Mein vater Eigentümer einer wohnug hat den mietern eine frist gesetzt ( vom Februar bis September) wo der mieter die wohnug zu verlassen hat. Der mieter hat das schreiben wegen eigenbedarf akzeptiert und unterschrieben. Dennoch ziehen sie nicht aus ich muss bis Oktober aus meiner Mietwohnung drausen sein aber dann wohin wenn diese mieter nicht aus der Wohnung ausziehen. Die Wohnung ist in einem widerlichen zustand und darin wohnen asoziale nichts arbeitende man kanns nicht anderest formulieren.. Penner.. Eine reine messi bude.

Trotzdem muss ich aus meiner wohnug raus kann ich die mieter auf schadens Ersatz verklagen ind der zeit wo ich bei freunden unterkommen muss bis die Räumungsklage durchgezogen wird?

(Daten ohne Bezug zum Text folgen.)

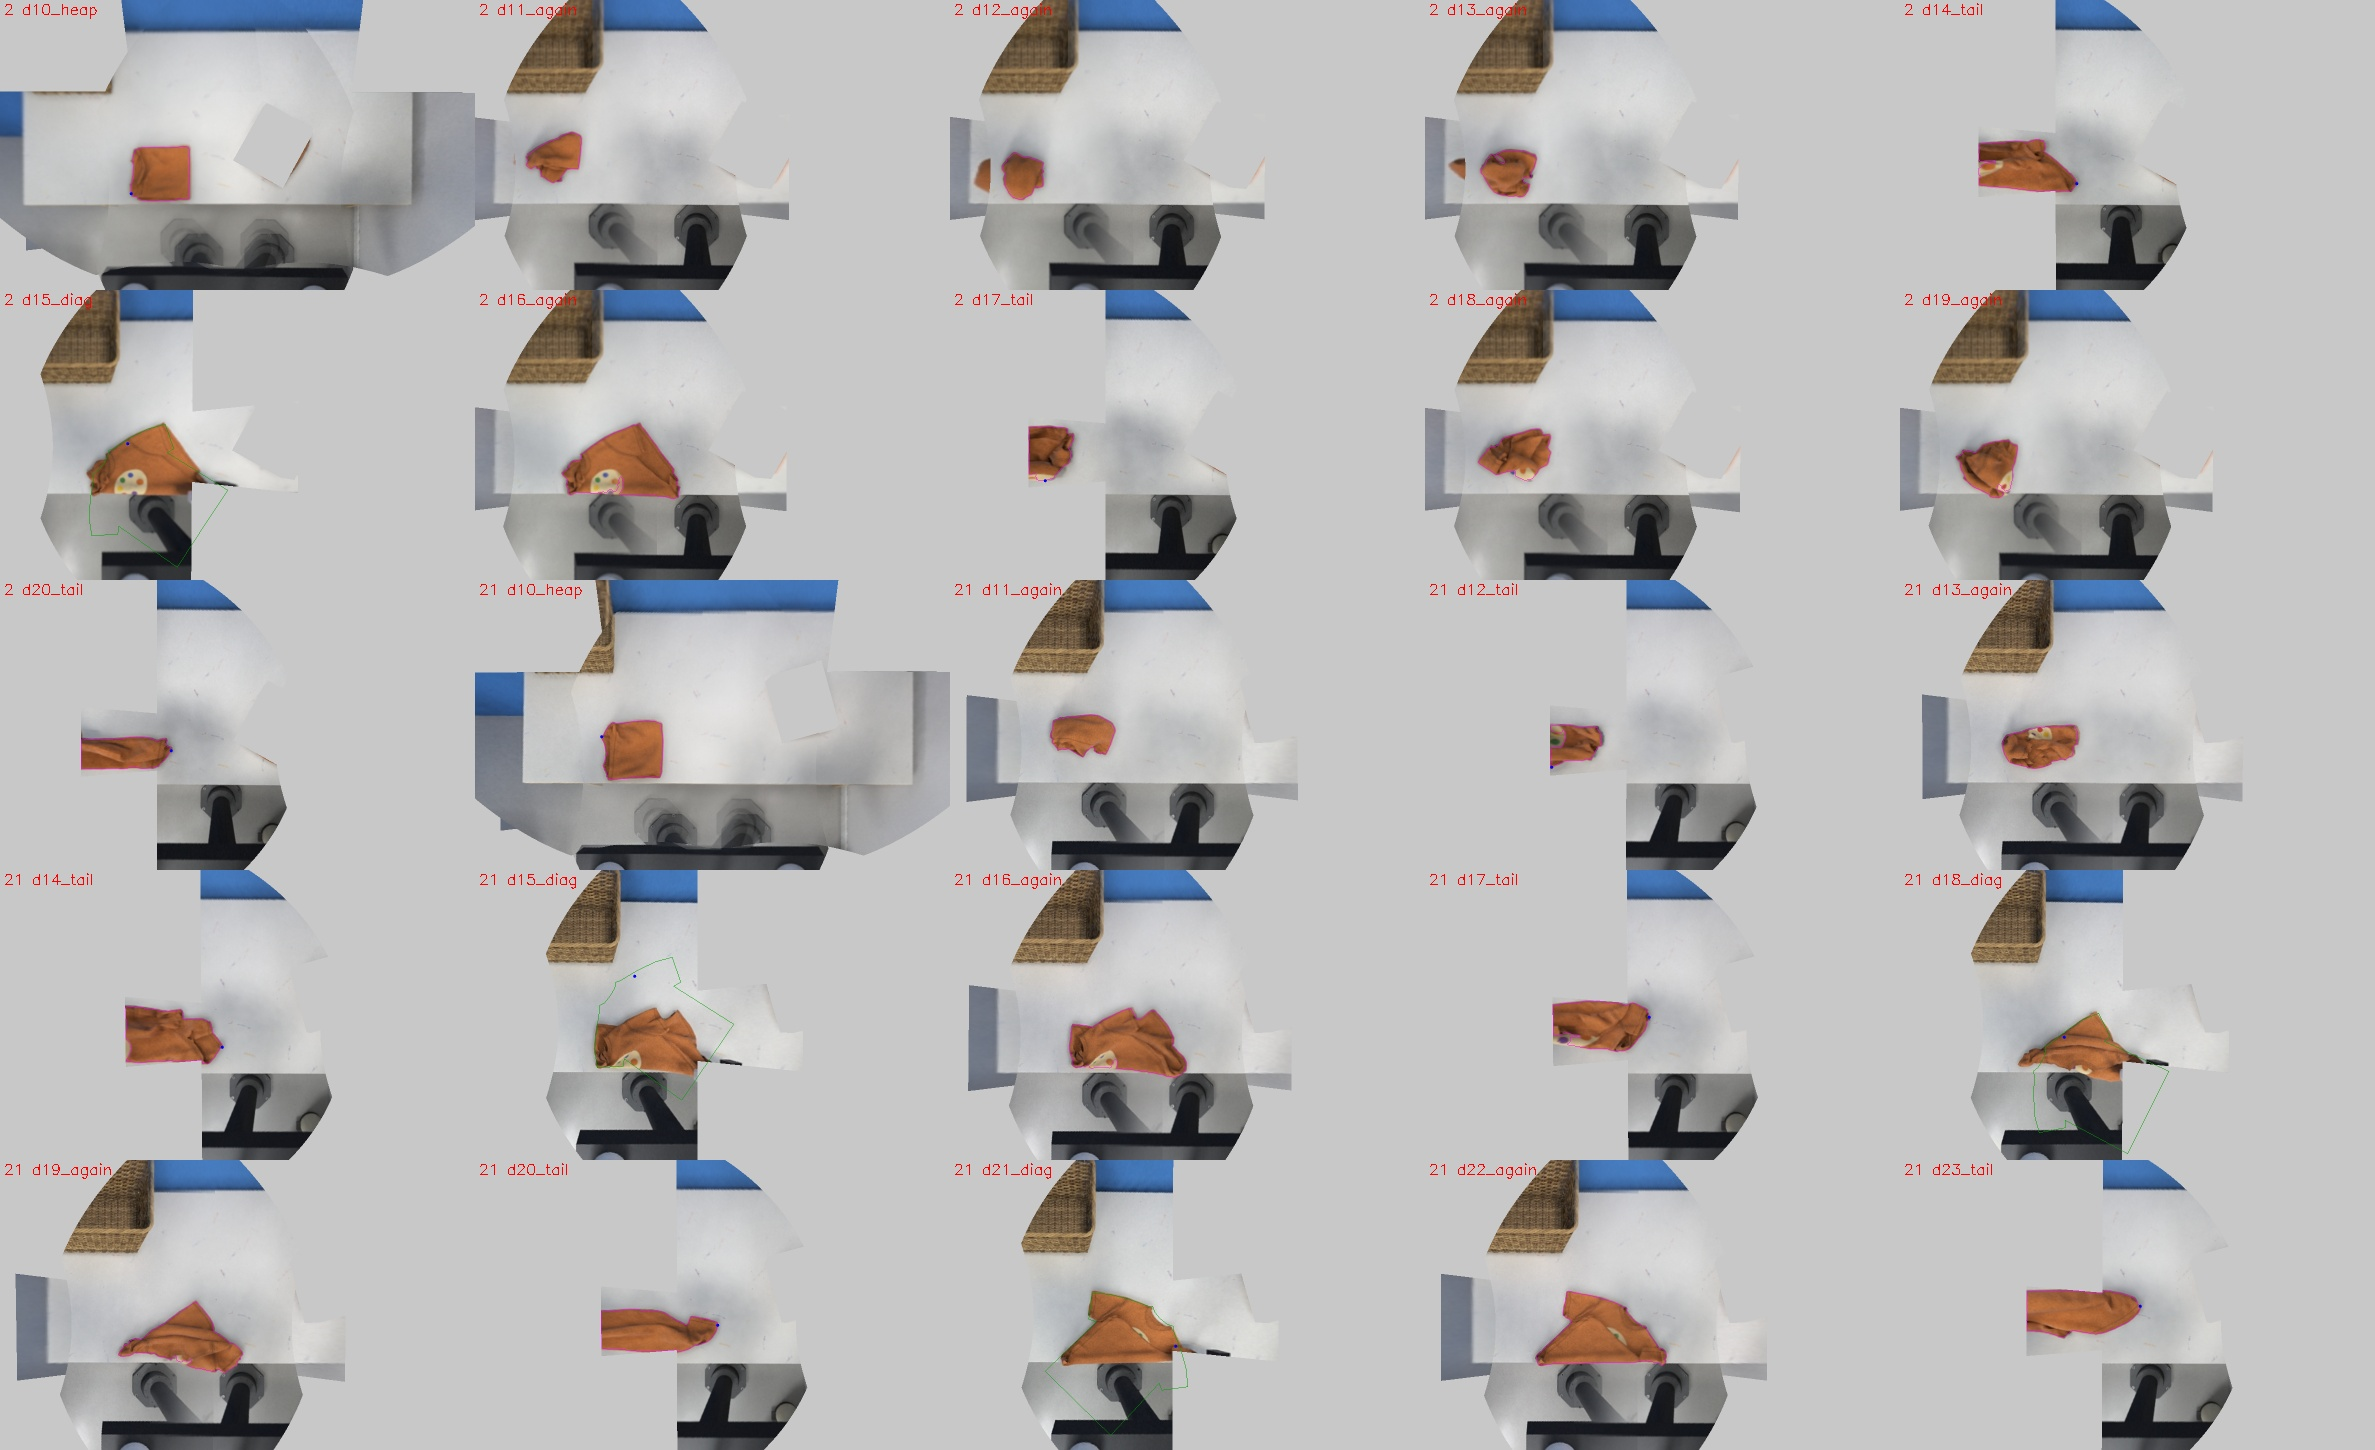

werner schrieb am 26.06.2016

Ja , was tun, wenn diesem nomadisierenden Exkrement infolge der beachtlichen Mietschulden etc. die sofortige Kündigung o.ä. ausgesprochen wird und dasselbe spurlos -wie doch in den meisten Fällen Usus - verschwunden; somit die Zustellung keine Konkludenz zulässt ? Das ist doch das Drama, was sich dahinter verbirgt. Diese perfide Person lässt sogar die gemietete Wohnung samt Mobilar in Stich bzw. kommt nachts zur Wohnung irgendwann ... Notwehr klingt gut von "jmk" ,aber ist das adäquat zu diesem lüsternen Rechtstaat. Das ist einfach schlimm !

jmk schrieb am 08.04.2015

Nomaden waren Menschen, die Ihren Lebensunterhalt beim umherziehen grundsätzlich ehrlich verdient haben.

Schmarotzer könnte eher passen.

Und außerdem halte ich das für strafbare Untreue, was aber meine Einzelmeinung ist (warum habe ich nie eingesehen).

Wenn dagegen - da obrigkeitliche Hilfe nicht zu erlangen ist (das Sozialamt spart so Ausgaben zu Lasten der Vermieter!) - Notwehr möglich wäre, wäre der Spuk nullkommanix vorbei.